If the underlying ADO.Net provider supports SQL batching you can use the DataAdapter. If you are using SQL server you can use the SqlBulkCopy. SqlBulkCopy has speed advantages as long as you can directly insert data into the database but only works with SQL server. If you need to use custom inserts, stored procs, or other data providers you will need to use the DataAdapter. The .Update method on the DataAdapter does run in a batch mode by default that ships many records to the database at a time is does the inserts on the server instead of looping the records one at a time on the client.

Keep in-mind that some providers do not support batch modes as all.

Also for loading data you might also look into SQL Server Intergration Services (SSIS)

Edit:

anishmarokey also makes a very good point.
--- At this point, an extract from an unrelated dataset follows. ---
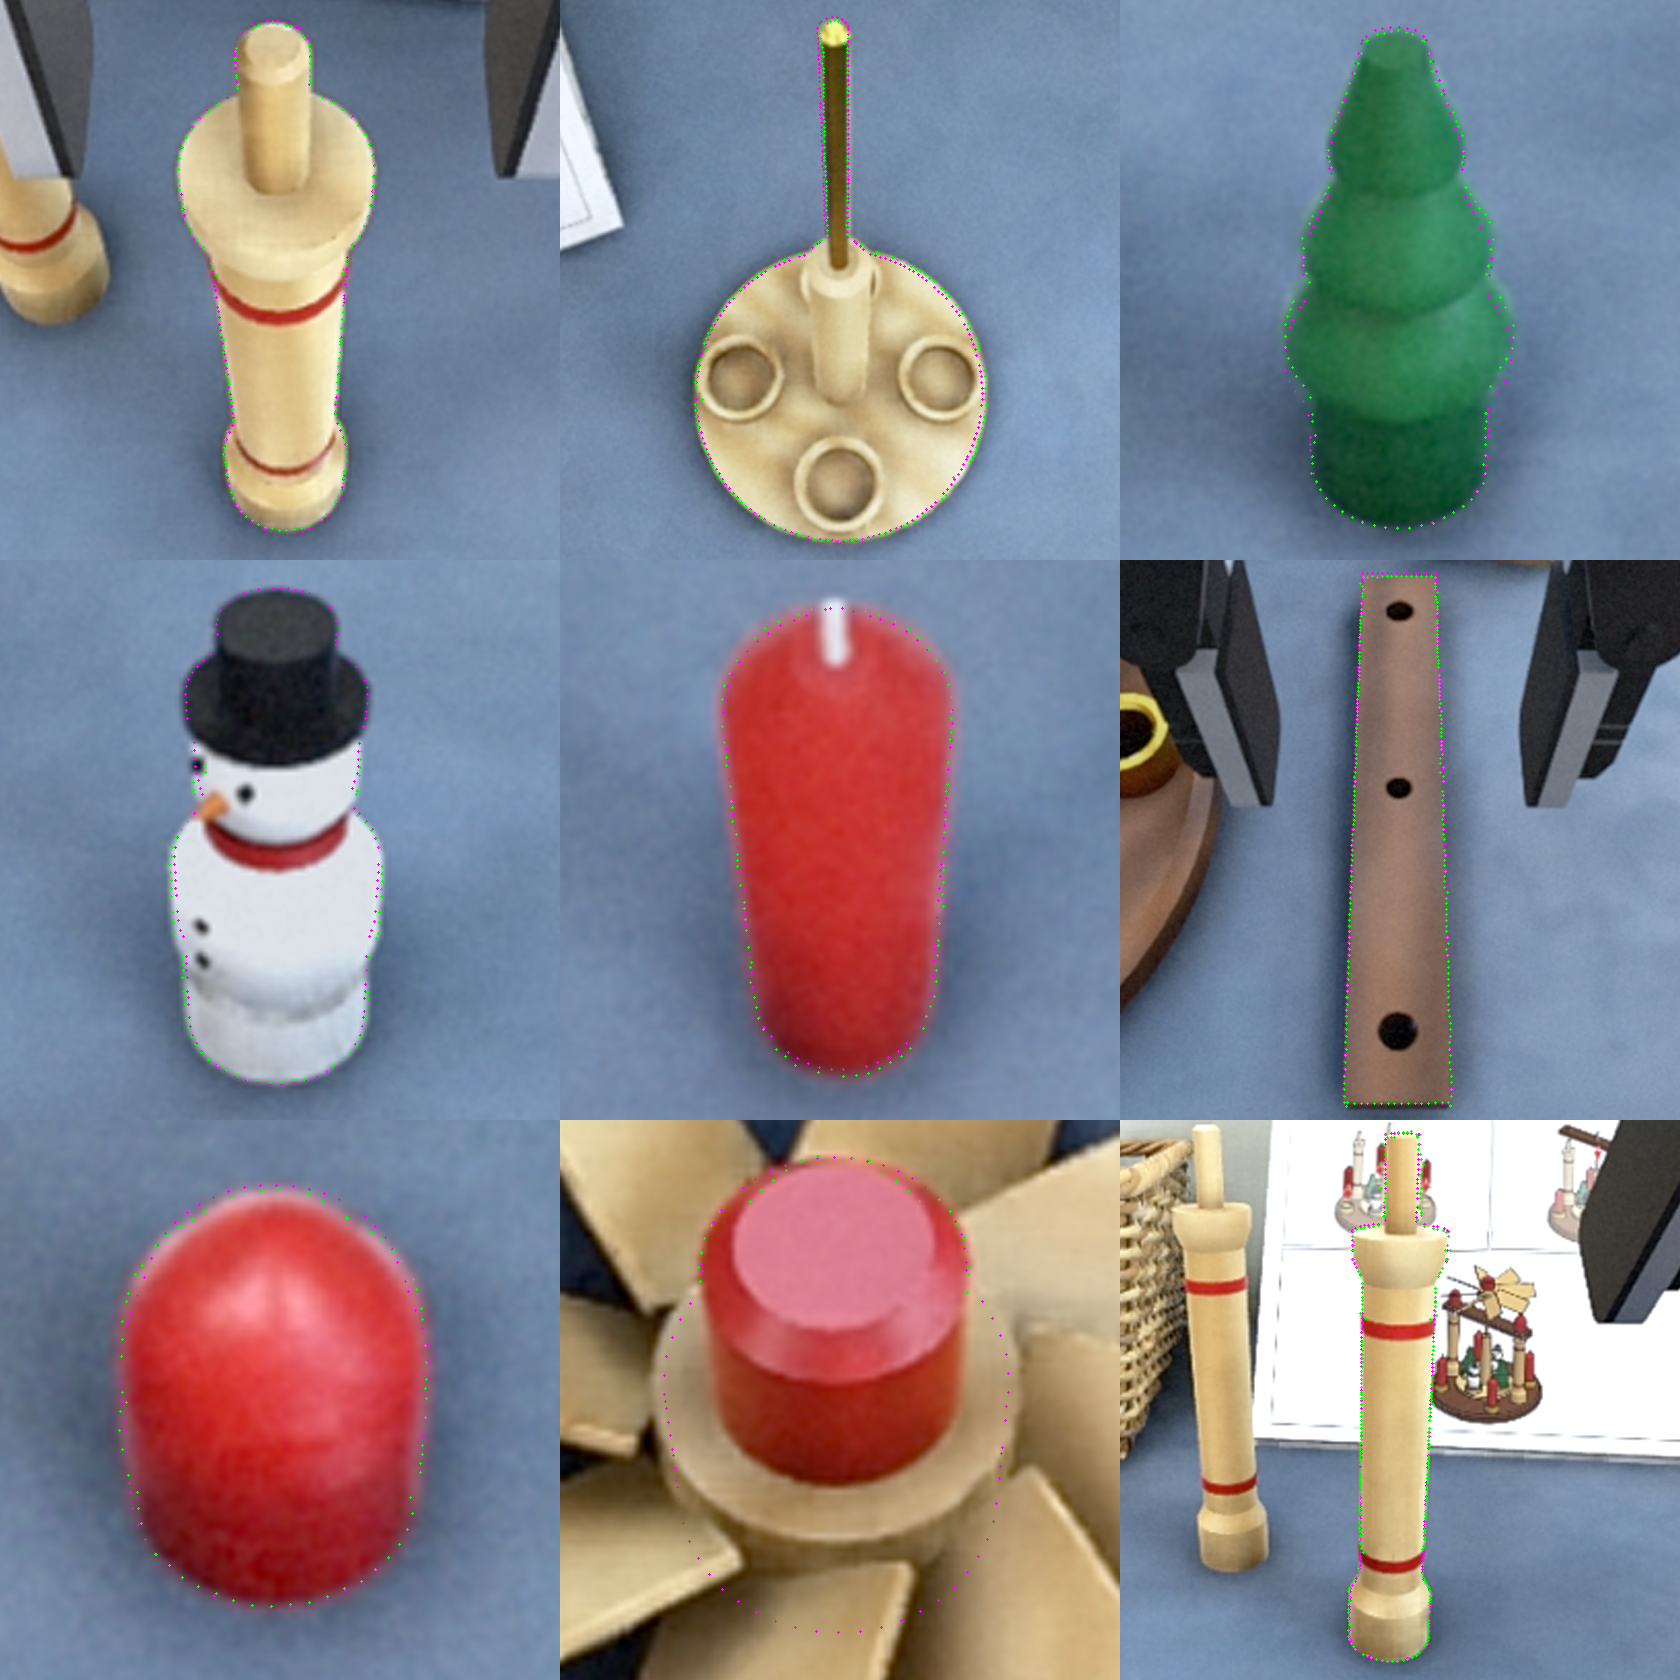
For processing 100 records it doesn't really matter how you do the inserts. Even with looping the records and doing custom SQL INSERTs will run reasonably fast.

Matthew Whited
+1 for good explanation :)
anishmarokey
+1  A: 

I think sqlbulkcopy is not needed. sqlbulkcopy is to insert bulk(millions) data .

Note : sqlbulkcopy - The .NET Framework and .NET Compact Framework do not support all versions of every platform

anishmarokey
A: 

I'll assume two things: that you are working with SQL Server and that you are Inserting your records from an external file. Here is a sample of the T-SQL code you need - it is quite simple (enter it right in a SQL prompt window in Mgmnt Studio):

BULK INSERT TableName
        FROM 'C:\SomeDirectory\SomeFile.txt'
            WITH
    (
                FIELDTERMINATOR = ',',
                ROWTERMINATOR = '\n'
    )
GO

Whether 100 records or 1 million, this is easy enough that there is no reason not to use Bulk Insert when you want to import from a CSV file. If the CSV doesn't match your table structure, then (what I do is) create a temporary table, do the import and then use an INSERT (as shown below) to copy from the temporary table to your target table, selecting just the fields or order that you need.

Just in case - if you are inserting 100 more records from another table or query, the syntax is:

Insert Into [dbName].[dbo].[TableName]
  Select Field1, Field2...FieldN From OtherTableName Where {Some conditions}

If your insert will include an Identity field it is:

Set IDENTITY_INSERT TableName ON
GO

Insert Into [dbName].[dbo].[TableName] (Field1, Field2...FieldN)
  Select Field1, Field2...FieldN From OtherTableName Where {Some conditions}
GO

Set IDENTITY_INSERT TableName OFF
GO

Note that you have to explicitly include the field list on the insert if you have an identity field where you do not have to do this otherwise.